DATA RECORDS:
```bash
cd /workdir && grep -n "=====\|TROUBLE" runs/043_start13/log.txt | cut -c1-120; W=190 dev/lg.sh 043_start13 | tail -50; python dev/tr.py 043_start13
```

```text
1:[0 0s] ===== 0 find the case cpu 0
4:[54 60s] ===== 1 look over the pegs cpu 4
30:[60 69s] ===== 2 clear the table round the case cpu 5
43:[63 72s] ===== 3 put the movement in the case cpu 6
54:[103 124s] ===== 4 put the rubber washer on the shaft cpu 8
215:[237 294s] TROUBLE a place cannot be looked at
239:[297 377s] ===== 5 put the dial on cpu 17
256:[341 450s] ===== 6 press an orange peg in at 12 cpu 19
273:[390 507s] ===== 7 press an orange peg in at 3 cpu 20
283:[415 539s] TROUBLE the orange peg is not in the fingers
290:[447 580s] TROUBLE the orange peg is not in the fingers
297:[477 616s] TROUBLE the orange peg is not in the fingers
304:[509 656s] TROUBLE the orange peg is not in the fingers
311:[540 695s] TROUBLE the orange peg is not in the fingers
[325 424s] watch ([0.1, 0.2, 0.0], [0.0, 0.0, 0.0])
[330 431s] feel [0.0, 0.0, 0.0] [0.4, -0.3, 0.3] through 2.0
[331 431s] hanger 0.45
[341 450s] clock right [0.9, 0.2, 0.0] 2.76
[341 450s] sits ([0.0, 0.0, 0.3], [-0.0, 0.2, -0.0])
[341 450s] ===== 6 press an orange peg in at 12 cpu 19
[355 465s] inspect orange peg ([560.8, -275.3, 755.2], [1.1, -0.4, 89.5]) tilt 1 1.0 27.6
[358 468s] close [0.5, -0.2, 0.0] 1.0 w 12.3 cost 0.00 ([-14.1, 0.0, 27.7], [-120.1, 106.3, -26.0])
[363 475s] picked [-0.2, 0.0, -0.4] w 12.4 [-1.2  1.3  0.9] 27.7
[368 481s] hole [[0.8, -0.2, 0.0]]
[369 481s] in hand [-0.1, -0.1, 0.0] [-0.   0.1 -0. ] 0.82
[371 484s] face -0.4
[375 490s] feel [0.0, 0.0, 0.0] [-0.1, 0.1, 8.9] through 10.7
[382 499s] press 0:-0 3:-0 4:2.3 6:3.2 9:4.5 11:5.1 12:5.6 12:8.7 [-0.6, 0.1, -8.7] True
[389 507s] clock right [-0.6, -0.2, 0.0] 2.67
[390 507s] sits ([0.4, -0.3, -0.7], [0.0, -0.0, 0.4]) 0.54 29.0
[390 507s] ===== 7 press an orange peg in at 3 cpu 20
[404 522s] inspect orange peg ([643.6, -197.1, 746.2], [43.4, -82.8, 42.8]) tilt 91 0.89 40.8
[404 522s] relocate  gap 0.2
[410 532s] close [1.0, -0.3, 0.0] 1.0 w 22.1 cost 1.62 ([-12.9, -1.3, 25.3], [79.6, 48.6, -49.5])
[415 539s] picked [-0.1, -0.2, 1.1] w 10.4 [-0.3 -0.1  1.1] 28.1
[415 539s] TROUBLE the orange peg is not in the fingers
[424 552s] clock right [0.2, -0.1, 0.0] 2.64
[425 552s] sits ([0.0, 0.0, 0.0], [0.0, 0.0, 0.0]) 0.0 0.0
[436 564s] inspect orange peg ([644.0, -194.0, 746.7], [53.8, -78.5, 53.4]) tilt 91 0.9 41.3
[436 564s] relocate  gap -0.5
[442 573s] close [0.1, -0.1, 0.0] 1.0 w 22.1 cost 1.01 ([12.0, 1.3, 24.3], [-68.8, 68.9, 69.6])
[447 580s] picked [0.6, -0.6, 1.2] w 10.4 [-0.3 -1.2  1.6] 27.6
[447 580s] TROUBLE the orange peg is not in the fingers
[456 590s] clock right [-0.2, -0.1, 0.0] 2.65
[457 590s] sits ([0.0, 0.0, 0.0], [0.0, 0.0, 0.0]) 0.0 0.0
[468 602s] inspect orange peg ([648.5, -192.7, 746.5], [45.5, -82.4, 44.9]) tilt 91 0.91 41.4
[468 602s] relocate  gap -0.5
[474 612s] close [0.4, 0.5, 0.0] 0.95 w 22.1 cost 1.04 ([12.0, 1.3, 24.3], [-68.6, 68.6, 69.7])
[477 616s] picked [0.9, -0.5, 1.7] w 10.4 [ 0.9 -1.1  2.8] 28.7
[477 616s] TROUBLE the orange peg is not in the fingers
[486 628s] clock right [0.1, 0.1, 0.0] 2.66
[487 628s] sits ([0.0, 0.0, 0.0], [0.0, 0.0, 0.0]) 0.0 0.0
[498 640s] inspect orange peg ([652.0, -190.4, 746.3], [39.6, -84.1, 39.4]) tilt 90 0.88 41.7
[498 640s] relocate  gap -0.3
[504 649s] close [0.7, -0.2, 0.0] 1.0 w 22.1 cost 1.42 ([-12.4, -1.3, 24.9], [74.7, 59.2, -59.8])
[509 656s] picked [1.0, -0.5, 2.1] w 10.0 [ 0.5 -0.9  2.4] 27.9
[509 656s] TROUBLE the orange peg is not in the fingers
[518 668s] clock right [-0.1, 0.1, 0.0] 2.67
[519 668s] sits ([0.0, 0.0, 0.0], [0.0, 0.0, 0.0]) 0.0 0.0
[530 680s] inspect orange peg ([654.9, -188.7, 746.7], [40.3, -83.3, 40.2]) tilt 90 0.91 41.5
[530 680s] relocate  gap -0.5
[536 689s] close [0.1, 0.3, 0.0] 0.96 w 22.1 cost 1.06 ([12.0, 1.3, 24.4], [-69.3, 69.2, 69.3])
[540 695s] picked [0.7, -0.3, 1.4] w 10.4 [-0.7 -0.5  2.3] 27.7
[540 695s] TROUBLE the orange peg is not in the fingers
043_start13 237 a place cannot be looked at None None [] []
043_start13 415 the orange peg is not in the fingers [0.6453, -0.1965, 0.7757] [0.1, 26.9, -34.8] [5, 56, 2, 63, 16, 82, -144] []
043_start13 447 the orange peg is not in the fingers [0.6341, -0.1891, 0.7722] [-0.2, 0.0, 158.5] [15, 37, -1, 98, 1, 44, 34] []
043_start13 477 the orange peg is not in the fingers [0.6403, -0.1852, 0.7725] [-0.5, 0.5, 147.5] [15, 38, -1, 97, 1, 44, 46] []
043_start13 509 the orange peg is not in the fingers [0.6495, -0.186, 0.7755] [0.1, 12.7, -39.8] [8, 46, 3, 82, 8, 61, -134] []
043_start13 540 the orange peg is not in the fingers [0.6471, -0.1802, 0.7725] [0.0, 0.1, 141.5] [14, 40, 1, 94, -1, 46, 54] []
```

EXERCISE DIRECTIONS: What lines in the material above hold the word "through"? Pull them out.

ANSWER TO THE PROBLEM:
[330 431s] feel [0.0, 0.0, 0.0] [0.4, -0.3, 0.3] through 2.0
[375 490s] feel [0.0, 0.0, 0.0] [-0.1, 0.1, 8.9] through 10.7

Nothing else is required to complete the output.